In the days leading up to the vote, Albany insiders and various senators said that Capitol Hill was packed with protesters and advocates on both sides.

“It’s wild up here,” said state Sen. Joseph Addabbo (D-Howard Beach) Thursday.

Addabbo voted against a marriage equality bill that died in the Senate in 2009. But he, along with two other Senators, voted in favor this time around.

“Literally, you walk down the hall and on one side there are people singing church hymns and on the other there are people singing pro marriage hymns,” Addabbo said.

Other senators described the scene as chaotic, with one calling it “democracy in action.”

Hours before midnight Friday it was still unclear whether those in favor would have the necessary votes to pass the bill, which required bipartisan support, until two upstate Republican senators announced their last-minute support for the bill, after the governor hammered out legislation that would protect religious institutions from lawsuits if they refused to perform marriage ceremonies contrary to their beliefs.

State Sens. Stephen Saland (R-Poughkeepsie) and Mark Grisanti (R-Buffalo) announced their support on the floor and brought the total to four Republicans in support the bill.

Earlier in the week, state Sens.

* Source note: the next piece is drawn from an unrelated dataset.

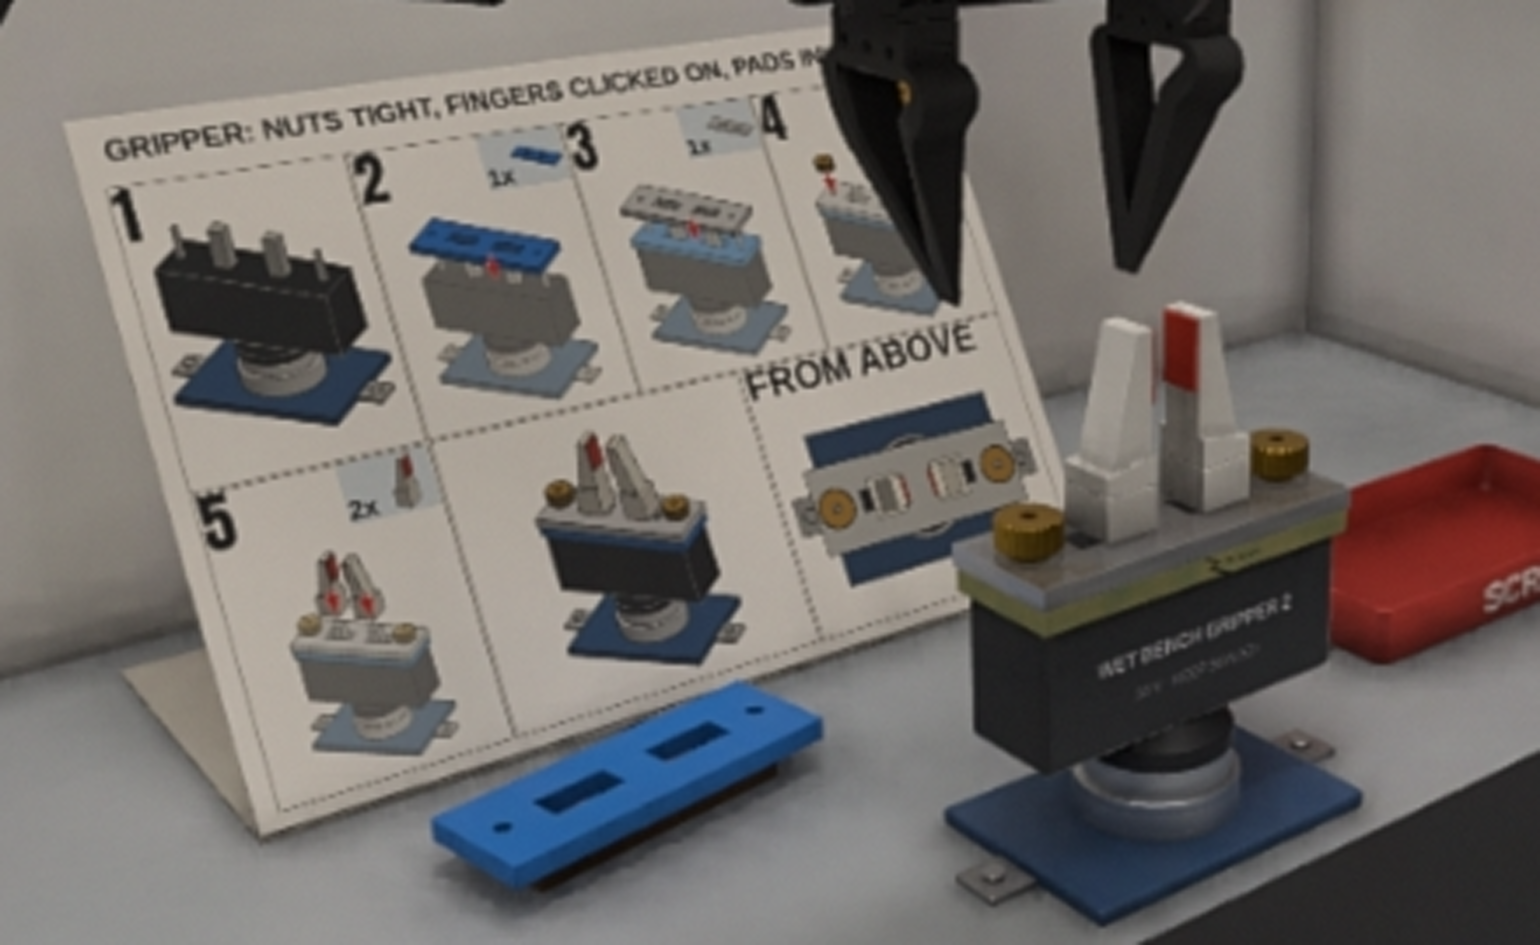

James Alesi (R-Fairport) and Roy McDonald (R-Troy) announced their support, with Roy saying to those who opposed the bill, “I don’t care what you think."

The defiant tone was likely in response to the state Republican Party’s ultimatum that any candidate who supported the bill would not receive an endorsement in next year’s elections.

Archbishop Timothy Dolan of the Archdiocese of New York also opposed the bill and issued a statement expressing his dissatisfaction.

“We worry that both marriage and the family will be undermined by this tragic presumption of government in passing this legislation that attempts to redefine these cornerstones of civilization,” the statement said.

But not all religious figures opposed the bill.

Rev. Ronald Tompkins, a former Jackson Heights pastor, blessed the crowd at the post office Saturday and offered his congratulations to Dromm and the LGBT couples in attendance.

“I read the Bible. I don’t know what they are reading,” Tompkins said following the cake cutting, in reference to religious figures who condemned the legislation. “I wish more churches were here to celebrate this moment.”

Several longtime activists were also present at the event, some of whom had protested at the city’s Marriage Bureau office as much as 40 years ago.

Other activists, like Brendan Fay, have been working in recent years to help same-sex couples travel to Canada to get marriage licenses through his organization Civil Marriage Trail Project.

“This finally allows New Yorkers to marry in their own state,” Fay said.

Oddly enough, gay marriage has always been recognized in the Empire State, Fay said. The marriages of couples who traveled to Canada or other gay-friendly states has been just as legal once they cross back into New York. But now LGBT couples will not have to travel outside the state to get hitched.